İdarelere takdir yetkisi tanınan hallerde yönetimin bu bahiste yargı kararı ile zorlanamayacağı, öbür bir tabirle idari süreç niteliğinde yargı kararı verilemeyeceği, lakin bu takdir yetkisinin de mutlak olmayıp, halk faydası ve hizmet gerekleriyle sonlu olduğu, takdire dayanan süreçlerin Sebep ve niyet bakımından yargı kontrolüne bağlı bulunduğu hususu Aleni ise de, yönetimin bu takdir yetkisinin kontrolünde; vazifenin niteliği, hizmet alanı üzere koşulların halk faydası da gözetilerek değerlendirileceği tartışmasızdır.

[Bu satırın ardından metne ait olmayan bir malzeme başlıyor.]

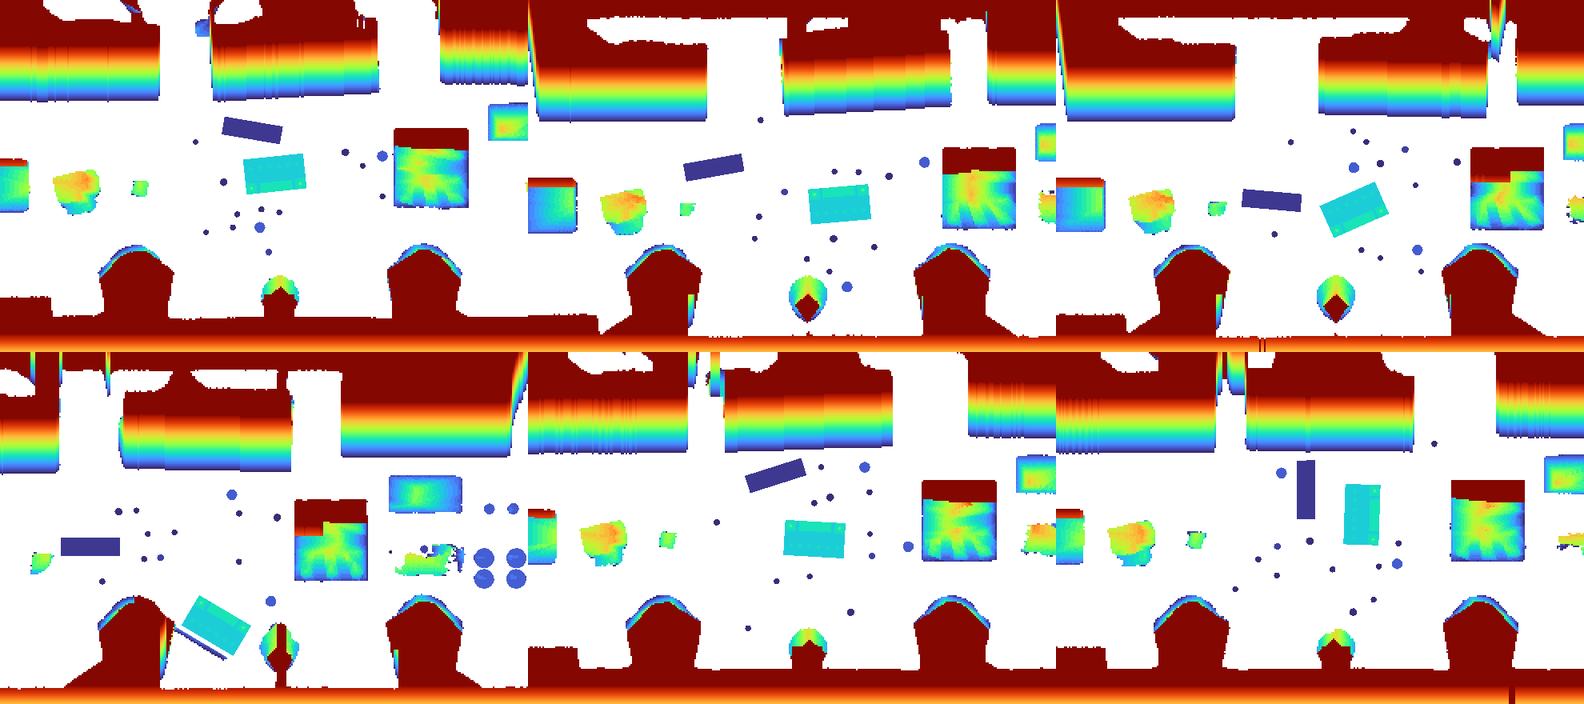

Dava konusu bilgi ve dokümanların incelenmesi sonucunda, davacının danışmanlık misyonunu yürütmediğine ait tezlerin var olduğu dilekçelerin 2014 tarihli olduğu ve Laf konusu savların soruşturulması nihayetinde verilen disiplin cezasının Marmara Üniversitesi Rektörlüğü’nün 04.09.2014 tarihli kararıyla kaldırıldığı, ayrıyeten ilgili mevzuatta araştırma vazifelisi olarak misyon yapanların Öbür bir üniversitede kendi alanında yahut Öbür bir alanda doktora yapmasını engelleyici bir kararın yer almadığı anlaşılmıştır. Bu nedenle davacının Öbür Üniversitede Öbür alanda doktora eğitimi alıyor olmasının dava konusu sürecin Sebep ögesini oluşturamayacağı, davalı yönetim tarafından sunulan davacının başarısız olduğuna ait argümanların da somut destekler sunularak net olarak ortaya konulamadığı konuları göz önüne alındığında dava konusu sürecin Sebep ögesinin kâfi olmadığı anlaşıldığından, dava konusu süreçte hukuka uyarlık, davanın reddine ait temyize bahis kararda tüzel isabet görülmemiştir.
KARAR SONUCU:
Açıklanan nedenlerle;
1. 2577 sayılı Kanun’un 49. hususuna Müsait bulunan temyiz isteminin kabulüne,
2. . Bölge idare Mahkemesi … İdari Dava Dairesinin . gün ve E:., K:. sayılı kararının BOZULMASINA,
3. Kullanılmayan . TL yürütmeyi durdurma harcının istemi halinde davacıya iadesine,
4. Yine bir karar verilmek üzere belgenin . Bölge idare Mahkemesi … İdari Dava Dairesine gönderilmesine, 25/05/2022 tarihinde Kesin olarak oybirliği ile karar verildi.